A clue that there’s something interesting here is that here a liberal is arguing (among other great arguments) that the corporate income tax ought to be abolished (shareholders should pay that tax instead), and that corporations should not be giving health benefits to workers (the tax benefit is a huge skew to the economy, producing an inefficient and ineffective national health care system, costing close to $140 billion a year). Both sensible proposals signal that Reich is thinking, not simply rehearsing. And thought from a person as experienced as Reich, a Professor at Berkeley and Labor Secretary under Clinton, is critical to achieving the reform we need.
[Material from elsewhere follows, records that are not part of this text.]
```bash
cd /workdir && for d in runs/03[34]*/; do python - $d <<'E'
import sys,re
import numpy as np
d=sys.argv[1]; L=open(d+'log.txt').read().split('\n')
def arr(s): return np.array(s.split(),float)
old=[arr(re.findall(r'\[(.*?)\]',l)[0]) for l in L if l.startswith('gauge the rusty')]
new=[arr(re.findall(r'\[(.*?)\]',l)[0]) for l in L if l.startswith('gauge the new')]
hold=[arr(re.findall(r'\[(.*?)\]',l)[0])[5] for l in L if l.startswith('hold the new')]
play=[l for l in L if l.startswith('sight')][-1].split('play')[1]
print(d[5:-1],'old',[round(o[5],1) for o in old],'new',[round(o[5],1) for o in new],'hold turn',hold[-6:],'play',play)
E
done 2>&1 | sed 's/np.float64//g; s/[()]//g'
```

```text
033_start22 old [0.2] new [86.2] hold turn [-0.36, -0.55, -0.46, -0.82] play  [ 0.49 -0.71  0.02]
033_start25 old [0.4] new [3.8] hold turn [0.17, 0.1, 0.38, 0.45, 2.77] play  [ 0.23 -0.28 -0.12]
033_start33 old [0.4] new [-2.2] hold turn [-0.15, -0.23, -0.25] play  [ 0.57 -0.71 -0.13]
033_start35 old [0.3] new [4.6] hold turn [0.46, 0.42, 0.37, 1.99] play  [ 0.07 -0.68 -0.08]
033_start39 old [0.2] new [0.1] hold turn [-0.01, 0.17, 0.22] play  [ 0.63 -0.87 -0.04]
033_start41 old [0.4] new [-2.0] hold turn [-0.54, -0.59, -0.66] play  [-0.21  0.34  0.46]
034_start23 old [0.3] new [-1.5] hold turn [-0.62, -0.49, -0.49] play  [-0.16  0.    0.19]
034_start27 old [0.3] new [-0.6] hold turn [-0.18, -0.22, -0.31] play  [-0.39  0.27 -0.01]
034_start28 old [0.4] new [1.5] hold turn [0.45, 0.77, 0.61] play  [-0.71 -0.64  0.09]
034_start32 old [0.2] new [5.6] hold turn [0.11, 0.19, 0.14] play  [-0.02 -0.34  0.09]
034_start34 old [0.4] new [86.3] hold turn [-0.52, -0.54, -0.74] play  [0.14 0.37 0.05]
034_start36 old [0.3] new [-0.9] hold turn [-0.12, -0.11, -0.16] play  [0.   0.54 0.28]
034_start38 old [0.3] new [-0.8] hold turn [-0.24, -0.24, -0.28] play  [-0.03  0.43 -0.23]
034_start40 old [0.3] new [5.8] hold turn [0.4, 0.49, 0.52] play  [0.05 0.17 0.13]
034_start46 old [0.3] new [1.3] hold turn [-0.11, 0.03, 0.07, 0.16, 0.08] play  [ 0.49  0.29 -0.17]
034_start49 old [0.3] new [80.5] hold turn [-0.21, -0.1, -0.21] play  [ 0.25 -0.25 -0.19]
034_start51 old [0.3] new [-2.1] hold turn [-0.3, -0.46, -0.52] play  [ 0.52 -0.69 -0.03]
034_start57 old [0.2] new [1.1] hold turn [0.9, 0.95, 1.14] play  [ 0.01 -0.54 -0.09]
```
But the book will be on the required reading list for corruption because of the place corruption has in the argument. The basic arc of the argument is to first describe what Reich calls the “Not Quite Golden Age” in America, roughly the first half of the last century, when barriers to competition meant capitalism was relatively rich and big. Oligopoly defined the period; cooperation among big guys was the consequence.
This relatively quiet period for competition had some interesting consequences. (Big) business could afford to do socially helpful things (health care, etc.). Government could lean on them, and it was possible, because of the implicit protection of relatively weak competition, for them to give the government what it wanted.
We’ve now left the NQGA, Reich says, and entered a period of Supercapitalism — a time when competition has grown dramatically, and when half of us (meaning half of each of us, or at least half) more effectively demand lower prices in the product and service market place and higher returns in the investment market place. This hyper competition is forcing extraordinary rationalization in both markets. Wal-Marts and an exploding stock market are the consequence. The half of us that lives in the product/service and investment markets have been rewarded by this competition. Supercapitalism is producing super-efficiency, at least here.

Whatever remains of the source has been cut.